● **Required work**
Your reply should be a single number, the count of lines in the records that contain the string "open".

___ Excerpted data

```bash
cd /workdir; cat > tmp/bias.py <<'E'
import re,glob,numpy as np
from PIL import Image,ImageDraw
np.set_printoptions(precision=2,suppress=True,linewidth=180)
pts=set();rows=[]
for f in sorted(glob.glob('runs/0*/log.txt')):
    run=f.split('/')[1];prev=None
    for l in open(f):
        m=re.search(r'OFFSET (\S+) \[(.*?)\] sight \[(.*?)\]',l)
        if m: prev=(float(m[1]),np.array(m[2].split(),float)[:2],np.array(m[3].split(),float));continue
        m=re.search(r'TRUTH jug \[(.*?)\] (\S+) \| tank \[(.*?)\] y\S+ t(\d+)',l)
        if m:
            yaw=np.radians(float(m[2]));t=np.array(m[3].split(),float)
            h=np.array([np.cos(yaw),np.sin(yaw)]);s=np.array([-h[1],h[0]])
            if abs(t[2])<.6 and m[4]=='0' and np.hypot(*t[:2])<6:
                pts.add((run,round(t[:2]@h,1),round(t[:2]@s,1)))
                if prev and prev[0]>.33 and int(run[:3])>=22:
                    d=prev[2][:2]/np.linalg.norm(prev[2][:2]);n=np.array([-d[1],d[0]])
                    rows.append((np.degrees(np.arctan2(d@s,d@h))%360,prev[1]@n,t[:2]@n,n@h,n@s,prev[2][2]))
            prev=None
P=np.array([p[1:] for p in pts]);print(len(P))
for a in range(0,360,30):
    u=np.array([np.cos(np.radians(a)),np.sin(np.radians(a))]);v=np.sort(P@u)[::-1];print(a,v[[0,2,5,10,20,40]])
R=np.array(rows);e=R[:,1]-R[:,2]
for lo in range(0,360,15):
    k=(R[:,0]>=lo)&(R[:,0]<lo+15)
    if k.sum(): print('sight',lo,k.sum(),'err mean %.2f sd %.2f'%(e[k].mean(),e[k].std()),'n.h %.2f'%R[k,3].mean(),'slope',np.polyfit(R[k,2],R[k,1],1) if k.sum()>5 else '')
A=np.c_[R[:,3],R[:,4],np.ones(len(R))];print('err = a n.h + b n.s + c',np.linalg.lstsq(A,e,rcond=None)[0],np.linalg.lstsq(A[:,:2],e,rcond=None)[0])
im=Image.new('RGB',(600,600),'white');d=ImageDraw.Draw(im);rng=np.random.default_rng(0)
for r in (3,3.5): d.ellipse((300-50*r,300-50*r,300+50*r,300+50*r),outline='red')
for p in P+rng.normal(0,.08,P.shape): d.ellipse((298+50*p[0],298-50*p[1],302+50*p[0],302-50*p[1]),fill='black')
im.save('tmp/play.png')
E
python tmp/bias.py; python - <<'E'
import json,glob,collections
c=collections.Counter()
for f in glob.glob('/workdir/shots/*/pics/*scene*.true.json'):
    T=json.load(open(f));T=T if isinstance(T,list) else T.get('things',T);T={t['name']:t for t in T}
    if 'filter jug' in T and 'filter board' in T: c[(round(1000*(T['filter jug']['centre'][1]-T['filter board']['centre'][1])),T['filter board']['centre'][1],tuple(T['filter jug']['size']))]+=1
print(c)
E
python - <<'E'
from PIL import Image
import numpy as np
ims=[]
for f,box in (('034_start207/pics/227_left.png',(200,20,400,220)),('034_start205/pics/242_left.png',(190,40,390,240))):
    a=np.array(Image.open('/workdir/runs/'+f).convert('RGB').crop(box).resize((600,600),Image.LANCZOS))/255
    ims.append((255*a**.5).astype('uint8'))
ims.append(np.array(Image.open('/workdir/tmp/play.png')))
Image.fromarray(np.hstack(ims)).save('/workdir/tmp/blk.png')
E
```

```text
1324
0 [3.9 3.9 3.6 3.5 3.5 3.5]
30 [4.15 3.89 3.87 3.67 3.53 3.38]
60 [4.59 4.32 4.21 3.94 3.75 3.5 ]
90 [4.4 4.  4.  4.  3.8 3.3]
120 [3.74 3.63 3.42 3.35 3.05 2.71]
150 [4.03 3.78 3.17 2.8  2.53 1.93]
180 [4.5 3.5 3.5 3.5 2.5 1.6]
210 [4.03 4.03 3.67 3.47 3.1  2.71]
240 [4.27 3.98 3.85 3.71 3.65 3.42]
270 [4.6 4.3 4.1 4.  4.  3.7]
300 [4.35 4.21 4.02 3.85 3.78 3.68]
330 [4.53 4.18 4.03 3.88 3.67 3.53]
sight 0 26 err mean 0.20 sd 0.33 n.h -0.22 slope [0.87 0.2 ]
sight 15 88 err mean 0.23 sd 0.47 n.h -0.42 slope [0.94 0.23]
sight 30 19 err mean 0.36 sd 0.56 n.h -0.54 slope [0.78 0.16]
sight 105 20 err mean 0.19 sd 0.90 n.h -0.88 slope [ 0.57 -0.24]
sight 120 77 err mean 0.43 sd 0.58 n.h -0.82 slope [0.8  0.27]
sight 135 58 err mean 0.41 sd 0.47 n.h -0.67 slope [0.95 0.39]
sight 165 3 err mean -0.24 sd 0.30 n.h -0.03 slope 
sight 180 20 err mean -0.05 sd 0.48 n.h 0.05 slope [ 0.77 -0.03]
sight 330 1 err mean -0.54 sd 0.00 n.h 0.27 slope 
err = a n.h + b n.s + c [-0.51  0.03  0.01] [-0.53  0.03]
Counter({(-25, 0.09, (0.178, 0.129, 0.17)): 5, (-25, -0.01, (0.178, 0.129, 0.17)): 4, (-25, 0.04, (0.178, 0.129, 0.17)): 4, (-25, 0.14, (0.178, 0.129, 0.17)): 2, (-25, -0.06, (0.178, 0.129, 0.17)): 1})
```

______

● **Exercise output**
4